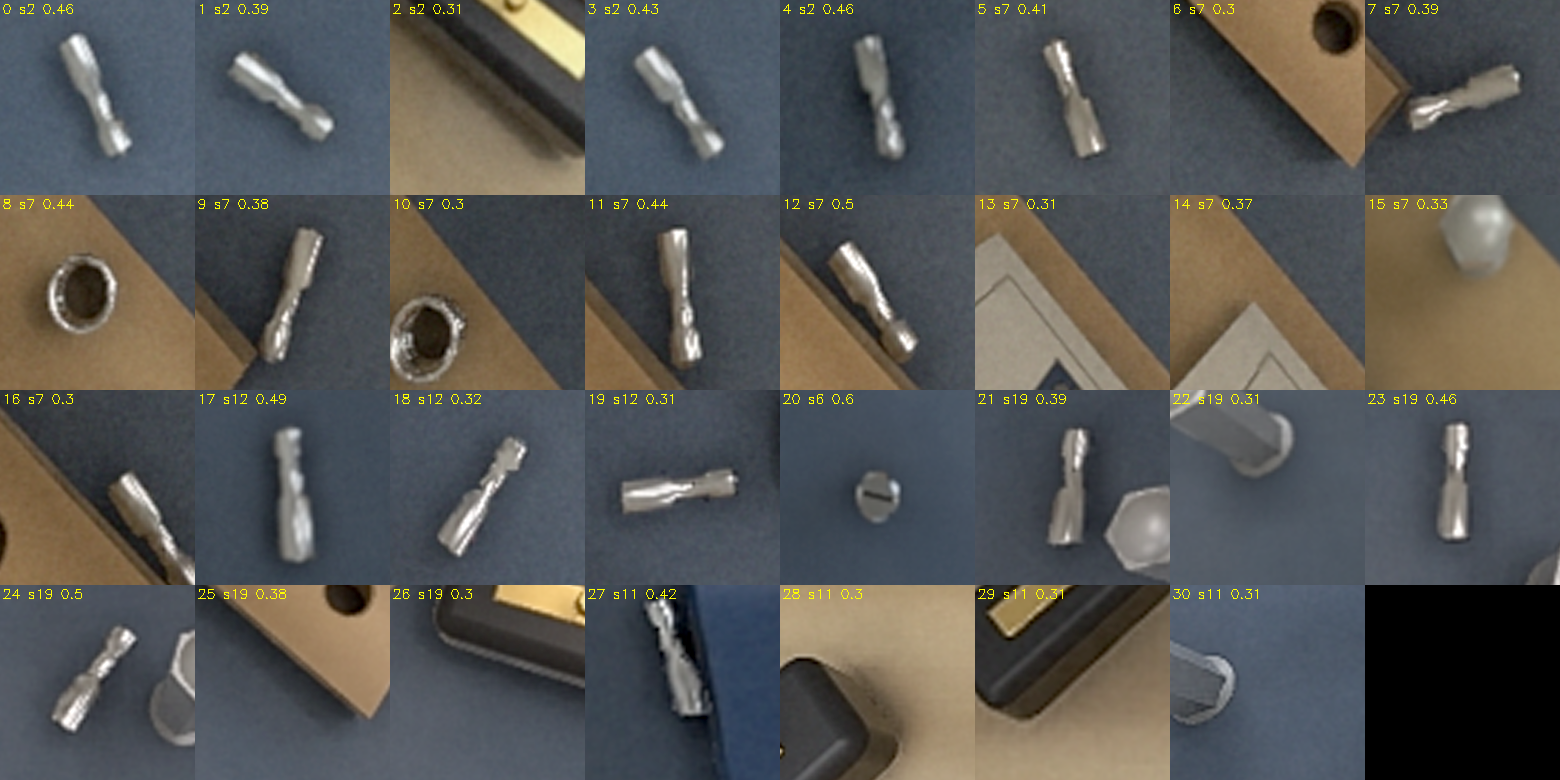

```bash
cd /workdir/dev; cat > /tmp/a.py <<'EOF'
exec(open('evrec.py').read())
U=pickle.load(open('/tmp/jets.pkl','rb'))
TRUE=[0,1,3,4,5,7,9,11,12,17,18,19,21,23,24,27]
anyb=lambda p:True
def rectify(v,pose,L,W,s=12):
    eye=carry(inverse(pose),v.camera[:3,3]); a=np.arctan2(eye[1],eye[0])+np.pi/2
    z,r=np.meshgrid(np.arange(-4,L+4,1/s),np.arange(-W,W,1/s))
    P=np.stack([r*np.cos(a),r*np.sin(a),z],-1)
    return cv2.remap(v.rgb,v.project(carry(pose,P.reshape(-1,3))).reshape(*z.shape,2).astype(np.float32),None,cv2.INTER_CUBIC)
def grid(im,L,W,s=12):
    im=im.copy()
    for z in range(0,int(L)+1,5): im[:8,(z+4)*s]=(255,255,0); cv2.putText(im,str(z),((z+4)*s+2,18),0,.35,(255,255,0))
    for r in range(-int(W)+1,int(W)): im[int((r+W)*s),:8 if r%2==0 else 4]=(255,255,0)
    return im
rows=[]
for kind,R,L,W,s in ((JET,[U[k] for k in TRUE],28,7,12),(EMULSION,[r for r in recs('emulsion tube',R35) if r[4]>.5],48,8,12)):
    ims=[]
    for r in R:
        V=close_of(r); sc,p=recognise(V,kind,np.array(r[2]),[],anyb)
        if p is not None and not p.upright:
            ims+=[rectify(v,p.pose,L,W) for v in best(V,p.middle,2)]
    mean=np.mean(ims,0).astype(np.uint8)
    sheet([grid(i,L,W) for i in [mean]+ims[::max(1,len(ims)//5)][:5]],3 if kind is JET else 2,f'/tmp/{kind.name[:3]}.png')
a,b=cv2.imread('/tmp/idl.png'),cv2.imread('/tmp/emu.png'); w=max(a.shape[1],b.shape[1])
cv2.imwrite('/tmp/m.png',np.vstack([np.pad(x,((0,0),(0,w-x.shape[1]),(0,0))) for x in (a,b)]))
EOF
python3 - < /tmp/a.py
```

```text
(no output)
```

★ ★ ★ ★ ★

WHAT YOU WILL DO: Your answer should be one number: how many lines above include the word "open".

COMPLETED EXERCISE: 2